Бориполк последовал его велению, и Велесил продолжал:

«С седьмого-на-десять года жизни моей начал я следовать Владимиру, юнейшему сыну его родителя. Всем сердцем и душею возлюбил я моего повелителя и поклялся богами всемогущими – до конца жизни моей не покидать его ни в битвах, ни в веселиях.

Святослава не стало! Междоусобные брани возгорелись.
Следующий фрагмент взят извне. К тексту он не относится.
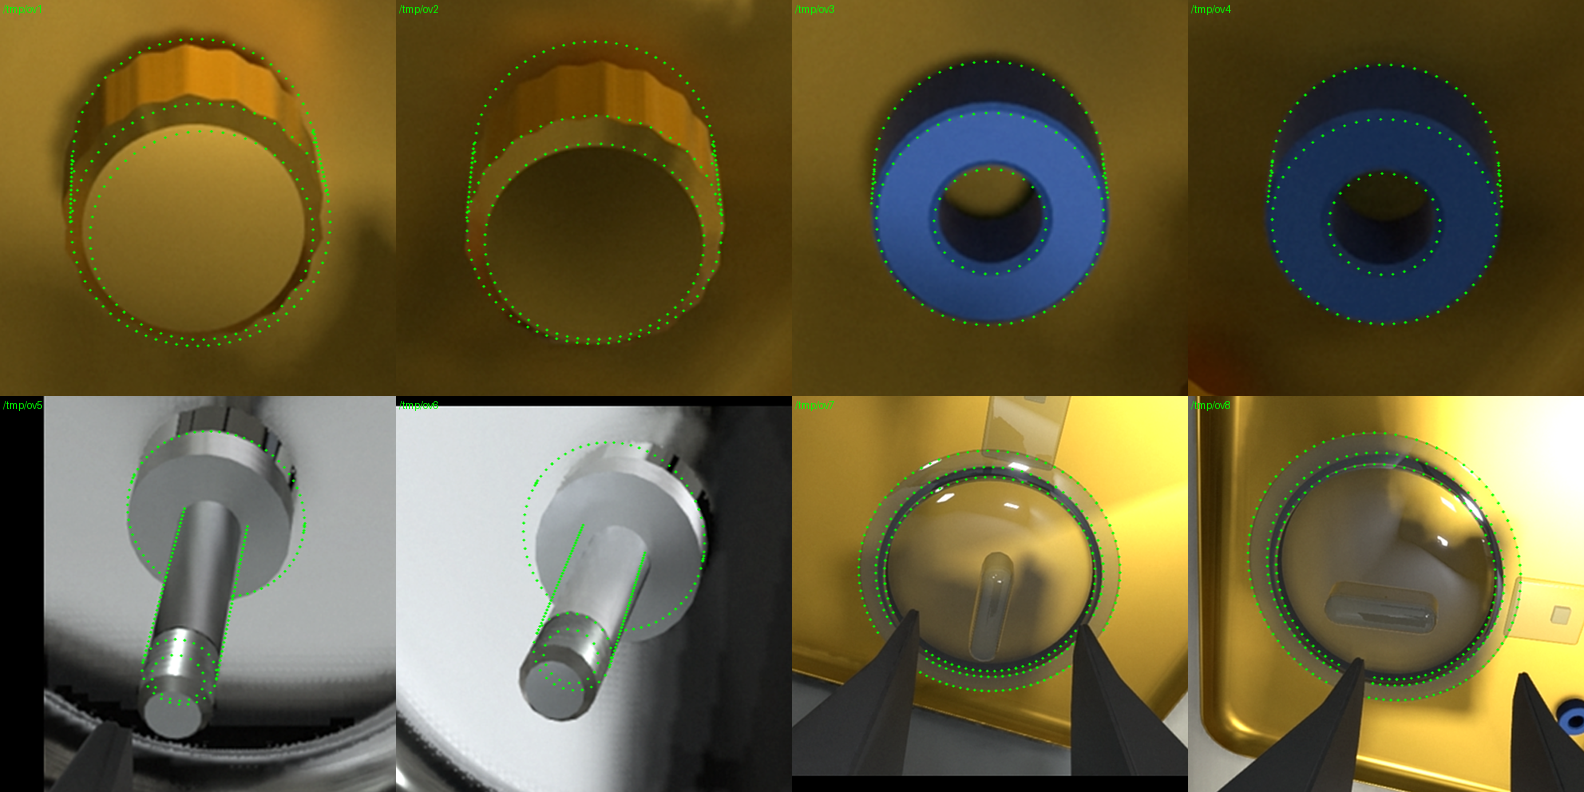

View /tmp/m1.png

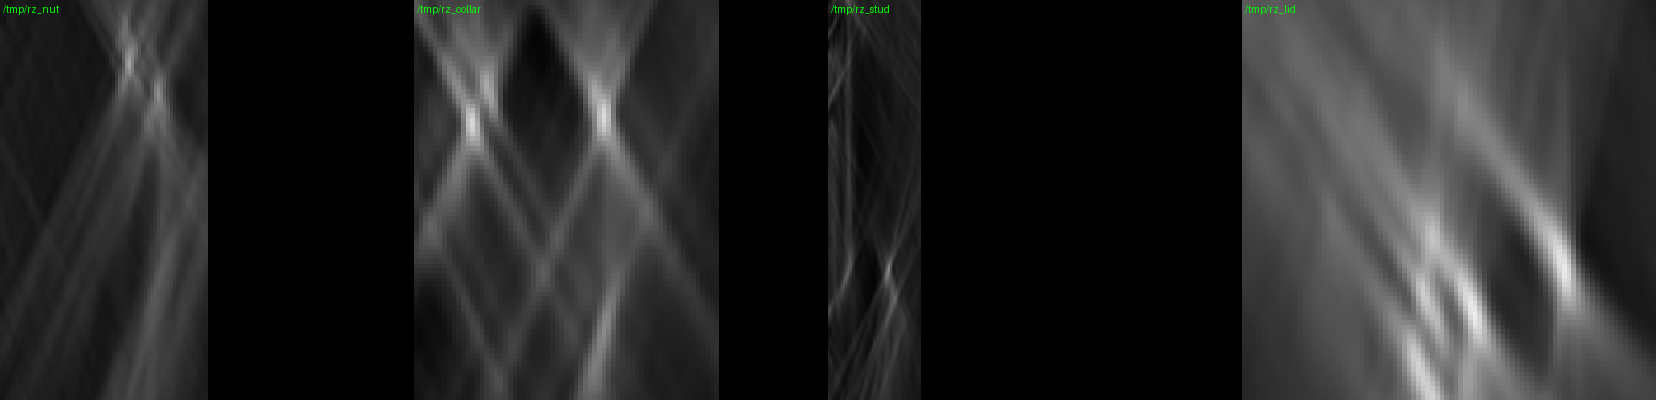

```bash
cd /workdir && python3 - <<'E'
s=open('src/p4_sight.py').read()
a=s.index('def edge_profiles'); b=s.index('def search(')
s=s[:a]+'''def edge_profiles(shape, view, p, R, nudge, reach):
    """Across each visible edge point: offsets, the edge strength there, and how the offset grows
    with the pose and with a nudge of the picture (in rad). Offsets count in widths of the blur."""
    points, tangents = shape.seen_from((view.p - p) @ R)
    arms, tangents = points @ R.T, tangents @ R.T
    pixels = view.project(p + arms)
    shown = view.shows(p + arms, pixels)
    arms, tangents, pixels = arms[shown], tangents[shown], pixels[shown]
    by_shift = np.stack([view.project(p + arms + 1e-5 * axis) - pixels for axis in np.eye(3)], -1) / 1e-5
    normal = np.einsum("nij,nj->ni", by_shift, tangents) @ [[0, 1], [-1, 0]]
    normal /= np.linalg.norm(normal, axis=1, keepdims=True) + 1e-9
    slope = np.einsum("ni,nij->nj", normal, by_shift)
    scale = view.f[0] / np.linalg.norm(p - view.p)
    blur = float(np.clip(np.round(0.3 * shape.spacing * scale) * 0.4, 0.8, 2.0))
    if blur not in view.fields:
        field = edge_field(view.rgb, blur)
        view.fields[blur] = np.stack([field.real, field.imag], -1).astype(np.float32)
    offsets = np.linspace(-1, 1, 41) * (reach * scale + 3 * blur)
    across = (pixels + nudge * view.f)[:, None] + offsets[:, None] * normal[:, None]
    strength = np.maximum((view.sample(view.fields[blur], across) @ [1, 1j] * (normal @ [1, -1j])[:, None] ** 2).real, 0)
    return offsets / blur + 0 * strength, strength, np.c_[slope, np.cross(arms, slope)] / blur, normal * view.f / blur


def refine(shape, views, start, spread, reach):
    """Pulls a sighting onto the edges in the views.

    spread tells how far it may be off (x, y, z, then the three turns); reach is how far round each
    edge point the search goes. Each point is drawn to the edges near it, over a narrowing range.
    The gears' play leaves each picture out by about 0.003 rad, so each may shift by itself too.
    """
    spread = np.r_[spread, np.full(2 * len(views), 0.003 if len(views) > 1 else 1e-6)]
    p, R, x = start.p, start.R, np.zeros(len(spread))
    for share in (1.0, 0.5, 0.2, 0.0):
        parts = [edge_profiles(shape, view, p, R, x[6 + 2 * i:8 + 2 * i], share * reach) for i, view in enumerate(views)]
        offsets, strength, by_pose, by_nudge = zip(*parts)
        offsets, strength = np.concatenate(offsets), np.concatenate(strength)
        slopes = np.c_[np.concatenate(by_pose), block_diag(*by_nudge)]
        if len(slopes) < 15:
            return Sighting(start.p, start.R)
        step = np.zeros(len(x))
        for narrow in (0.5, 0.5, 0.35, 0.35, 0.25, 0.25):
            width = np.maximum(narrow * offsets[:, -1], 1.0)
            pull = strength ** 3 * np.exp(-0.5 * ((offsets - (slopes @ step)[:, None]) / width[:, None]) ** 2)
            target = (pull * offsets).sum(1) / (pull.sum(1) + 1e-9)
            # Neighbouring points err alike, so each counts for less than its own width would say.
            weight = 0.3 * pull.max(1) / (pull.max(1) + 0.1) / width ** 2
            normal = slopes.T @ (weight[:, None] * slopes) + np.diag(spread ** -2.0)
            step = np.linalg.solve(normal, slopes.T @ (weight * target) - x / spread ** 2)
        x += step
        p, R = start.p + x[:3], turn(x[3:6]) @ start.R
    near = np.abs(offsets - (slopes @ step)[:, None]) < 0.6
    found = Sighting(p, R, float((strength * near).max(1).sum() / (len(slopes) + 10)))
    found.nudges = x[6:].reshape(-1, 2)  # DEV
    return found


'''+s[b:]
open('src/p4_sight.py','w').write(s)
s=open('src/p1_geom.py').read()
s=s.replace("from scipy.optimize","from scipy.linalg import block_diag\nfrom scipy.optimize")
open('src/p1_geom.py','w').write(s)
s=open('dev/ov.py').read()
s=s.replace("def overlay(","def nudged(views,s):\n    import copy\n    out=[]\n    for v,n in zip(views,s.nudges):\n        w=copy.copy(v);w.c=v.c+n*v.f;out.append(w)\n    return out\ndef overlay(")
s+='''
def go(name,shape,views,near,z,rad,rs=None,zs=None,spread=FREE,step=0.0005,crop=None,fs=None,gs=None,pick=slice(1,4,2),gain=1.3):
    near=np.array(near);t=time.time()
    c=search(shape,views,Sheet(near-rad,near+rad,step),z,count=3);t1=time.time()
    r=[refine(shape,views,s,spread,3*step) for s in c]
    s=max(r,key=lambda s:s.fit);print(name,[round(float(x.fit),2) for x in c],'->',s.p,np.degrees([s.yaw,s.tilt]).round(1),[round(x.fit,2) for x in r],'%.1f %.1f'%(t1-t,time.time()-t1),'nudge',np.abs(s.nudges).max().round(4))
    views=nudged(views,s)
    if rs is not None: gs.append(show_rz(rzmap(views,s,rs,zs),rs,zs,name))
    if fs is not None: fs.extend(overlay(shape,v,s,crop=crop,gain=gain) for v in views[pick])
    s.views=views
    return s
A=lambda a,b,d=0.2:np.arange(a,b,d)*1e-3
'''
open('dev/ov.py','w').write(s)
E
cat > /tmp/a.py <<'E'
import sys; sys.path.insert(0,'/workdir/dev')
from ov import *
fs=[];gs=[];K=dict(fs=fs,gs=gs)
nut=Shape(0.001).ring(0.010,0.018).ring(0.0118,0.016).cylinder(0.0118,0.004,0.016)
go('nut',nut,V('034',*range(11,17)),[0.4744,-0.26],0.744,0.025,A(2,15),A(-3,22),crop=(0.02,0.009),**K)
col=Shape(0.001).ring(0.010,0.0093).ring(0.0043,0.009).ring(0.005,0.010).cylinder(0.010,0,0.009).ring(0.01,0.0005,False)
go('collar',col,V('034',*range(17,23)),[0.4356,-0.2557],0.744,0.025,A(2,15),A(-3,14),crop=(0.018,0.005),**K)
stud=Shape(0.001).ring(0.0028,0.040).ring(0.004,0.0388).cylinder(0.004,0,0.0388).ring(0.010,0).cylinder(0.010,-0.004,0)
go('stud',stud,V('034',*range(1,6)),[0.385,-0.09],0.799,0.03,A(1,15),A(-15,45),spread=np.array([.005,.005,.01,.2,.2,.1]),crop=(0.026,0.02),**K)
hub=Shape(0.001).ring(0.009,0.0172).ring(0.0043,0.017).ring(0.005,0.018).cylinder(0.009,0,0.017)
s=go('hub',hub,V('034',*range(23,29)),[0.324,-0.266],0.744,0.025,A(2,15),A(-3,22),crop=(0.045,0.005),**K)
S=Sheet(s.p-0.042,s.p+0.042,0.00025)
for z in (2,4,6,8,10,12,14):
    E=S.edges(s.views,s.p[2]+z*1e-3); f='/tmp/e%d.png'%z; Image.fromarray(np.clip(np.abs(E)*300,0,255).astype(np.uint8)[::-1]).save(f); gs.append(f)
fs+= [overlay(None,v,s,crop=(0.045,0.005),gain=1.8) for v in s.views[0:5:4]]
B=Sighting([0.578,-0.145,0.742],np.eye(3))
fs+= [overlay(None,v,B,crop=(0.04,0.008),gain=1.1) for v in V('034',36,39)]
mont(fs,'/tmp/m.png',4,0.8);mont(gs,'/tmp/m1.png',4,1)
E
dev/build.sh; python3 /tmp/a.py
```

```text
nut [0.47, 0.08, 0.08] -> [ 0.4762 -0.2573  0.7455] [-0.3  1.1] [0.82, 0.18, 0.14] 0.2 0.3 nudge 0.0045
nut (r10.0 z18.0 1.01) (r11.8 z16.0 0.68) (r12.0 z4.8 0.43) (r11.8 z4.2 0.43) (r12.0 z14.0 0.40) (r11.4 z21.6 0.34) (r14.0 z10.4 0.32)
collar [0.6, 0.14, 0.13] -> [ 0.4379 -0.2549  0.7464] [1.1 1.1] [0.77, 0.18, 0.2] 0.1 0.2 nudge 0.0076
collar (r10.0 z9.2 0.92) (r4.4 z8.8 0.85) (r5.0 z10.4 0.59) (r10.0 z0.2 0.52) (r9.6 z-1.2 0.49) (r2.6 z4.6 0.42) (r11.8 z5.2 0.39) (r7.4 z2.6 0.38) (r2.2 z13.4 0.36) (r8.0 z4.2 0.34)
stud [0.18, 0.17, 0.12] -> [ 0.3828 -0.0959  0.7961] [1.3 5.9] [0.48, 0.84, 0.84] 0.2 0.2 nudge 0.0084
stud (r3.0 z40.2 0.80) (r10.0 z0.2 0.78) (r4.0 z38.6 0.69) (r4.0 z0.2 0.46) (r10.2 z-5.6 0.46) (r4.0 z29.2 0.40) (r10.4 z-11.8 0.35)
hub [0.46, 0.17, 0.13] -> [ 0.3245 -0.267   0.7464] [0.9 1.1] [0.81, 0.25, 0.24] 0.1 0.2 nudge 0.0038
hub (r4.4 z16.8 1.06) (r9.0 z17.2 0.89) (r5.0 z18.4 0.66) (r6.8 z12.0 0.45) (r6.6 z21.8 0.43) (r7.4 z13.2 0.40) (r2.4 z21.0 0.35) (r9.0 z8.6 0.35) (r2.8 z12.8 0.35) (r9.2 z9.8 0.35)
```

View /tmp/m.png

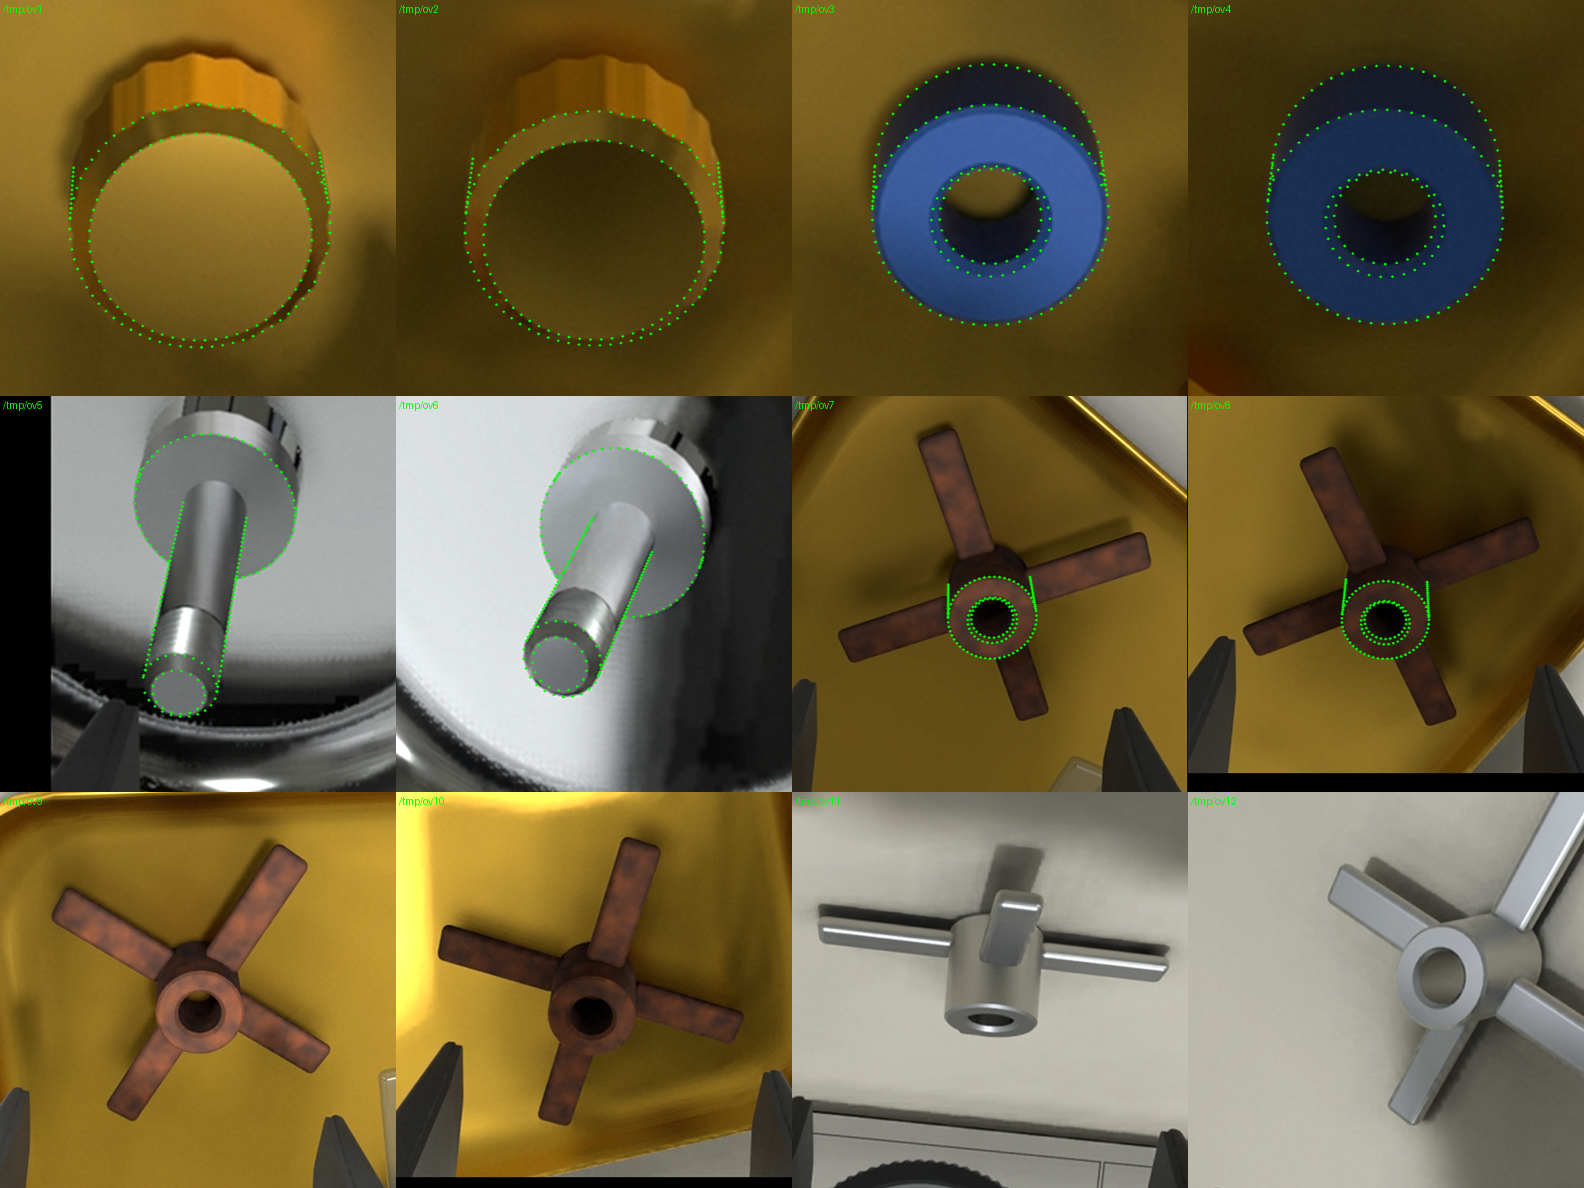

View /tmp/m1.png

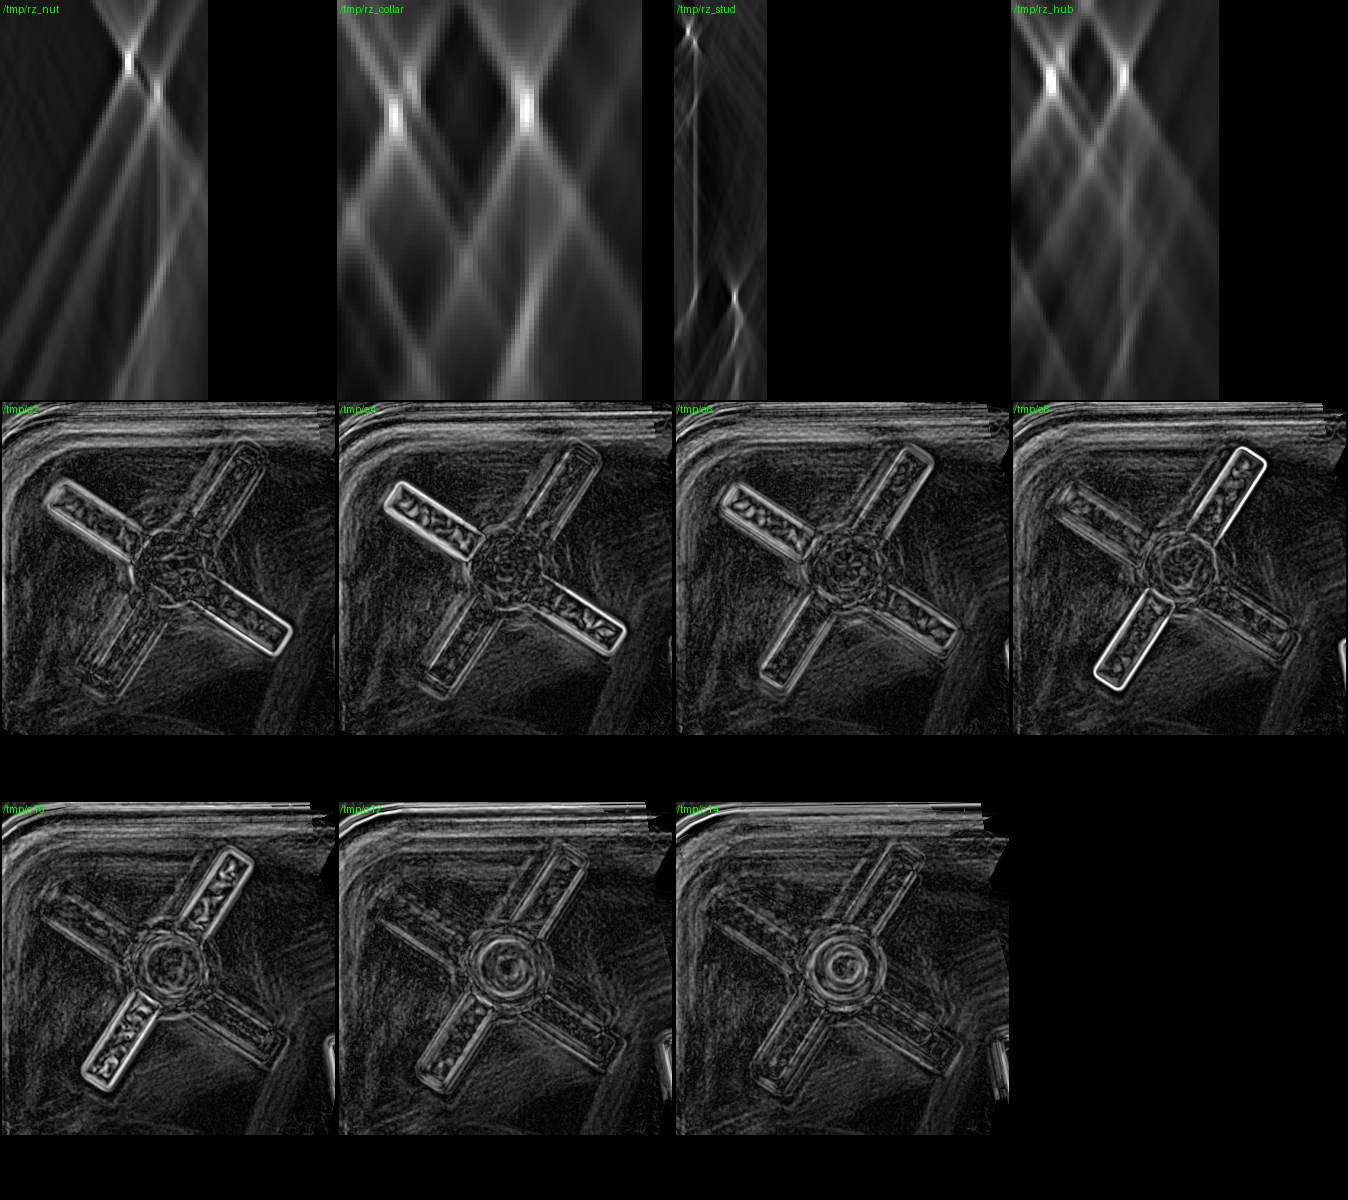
Ярополк лестию и коварством любимца сразил брата своего, Олега{5}, – и новгородский владыка, Владимир, любитель браней и веселия, восшумел оружием в терему красот Севера{6}; он подвигся – Ярополк пал!{7} – взошел Владимир на трон полуночи{8}, – и я при дворе его явился в числе первых его витязей.

Недолго длилось общее спокойствие. Сын Святославов любил подвиги ратные, – греки нарушили условие, заключенное с бранноносным его родителем, – и мы с грозным ополчением двинулись наказать вероломных.

Подобно туче, носящей в недрах своих громы ревущие, протекали силы наши чрез области греческие; подобно молнии небесной, меч Владимиров поражал неустрашимейших.

Не было препоны нашему шествию.

На берегу светлого Иллиса обитали пастыри дружелюбные. Глава их вышел к нам во сретение и предложил дары сельские.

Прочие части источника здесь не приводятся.